La crítica a la cultura de la oligarquía no es ociosa. Es una de las armas que deterioran su preponderancia política, y el paso previo para una reforma de la educación, encaminada a desvanecer la imagen de una Argentina agropecuaria, inducida desde la escuela, a varias generaciones de argentinos. Esta cultura es una fracción del dominio imperialista. De ahí que en las horas que adelantan la liberación de un pueblo, la conciencia histórica, en sus escritores auténticos, muestra una doble arista, de un lado, es conocimiento del pasado, y simultáneamente, conciencia revolucionaria actual, vale decir, troquelamiento racional con el porvenir de la nación, que no implica una fractura histórica, sino una prosecución, donde la inteligencia nacional retorna al pasado, no para estancarse en la edad de oro perdida para siempre de la clase terrateniente, sino para superarlo, tomando de ese pretérito enmudecido por la oligarquía, los elementos vivos en el pueblo que fortalecen las exigencias revolucionarias del presente. Tal conciencia histórica, al acometer al patriciado, no propone deshacerse del pasado, sino ponerlo sobre sus pies, ya que la negación del pasado sería cegar las fuentes de la comunidad nacional en las que las tendencias espontáneas y profundas del pueblo se alimentan. Al pasado arcadiano de la oligarquía, el espíritu revolucionario opone el pasado real que descarna a ese ideal de todo romanticismo, y lo exhibe a la luz de la verdad histórica, como la codificación espiritual de los privilegios de una clase. Esta conciencia histórica, segura de sí misma, tiende a identificarse con los valores soterrados de la vida del pueblo. La conciencia histórica, refuta lo que del pasado, una clase declinante pretende mantener en vigencia contra el desarrollo nacional, y ubica a esa clase, ahora antinacional, dentro de la totalidad de la historia argentina. Sabe bien, la conciencia histórica, que: “Todas las fases históricas sucesivas no son sino etapas en la marcha de la evolución y progreso de la historia humana. Cada fase es necesaria y por lo tanto legítima para la época y circunstancias a las cuales debe su existencia, aunque resulte caduca y pierda su razón de ser ante condiciones nuevas y superiores que se desarrollan paulatinamente en su seno” (HEGEL), La conciencia histórica no niega a la oligarquía como pasado. La niega como presente. Y averigua y enhebra las causas que desde ese ayer han ido marcando gradualmente su actual decadencia nacional.

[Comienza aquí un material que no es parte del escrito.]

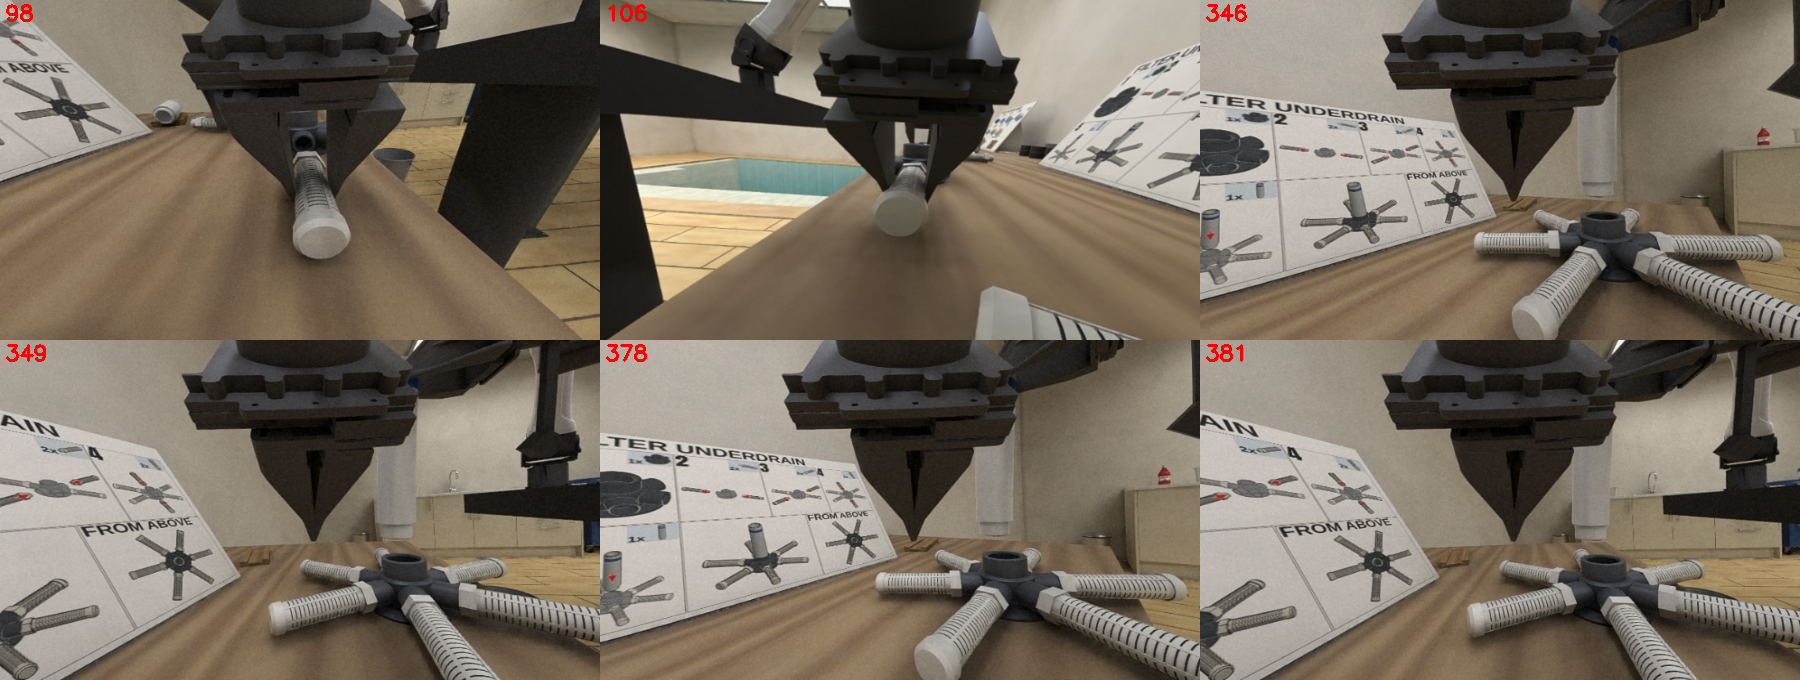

La autonomía cultural que se postula en los escritos de los pensadores más nacionales florece sobre los ensayos de independencia económica, o mejor aun, en los períodos precursores de la liberación, al tiempo que, en estas etapas, recrudece la defensa de la cultura europea contra la reivindicación de la nativa de parte de los intelectuales subordinados de la oligarquía, verdaderos beocios culturales en la medida que niegan la cultura nacional en nombre de la cultura extranjera.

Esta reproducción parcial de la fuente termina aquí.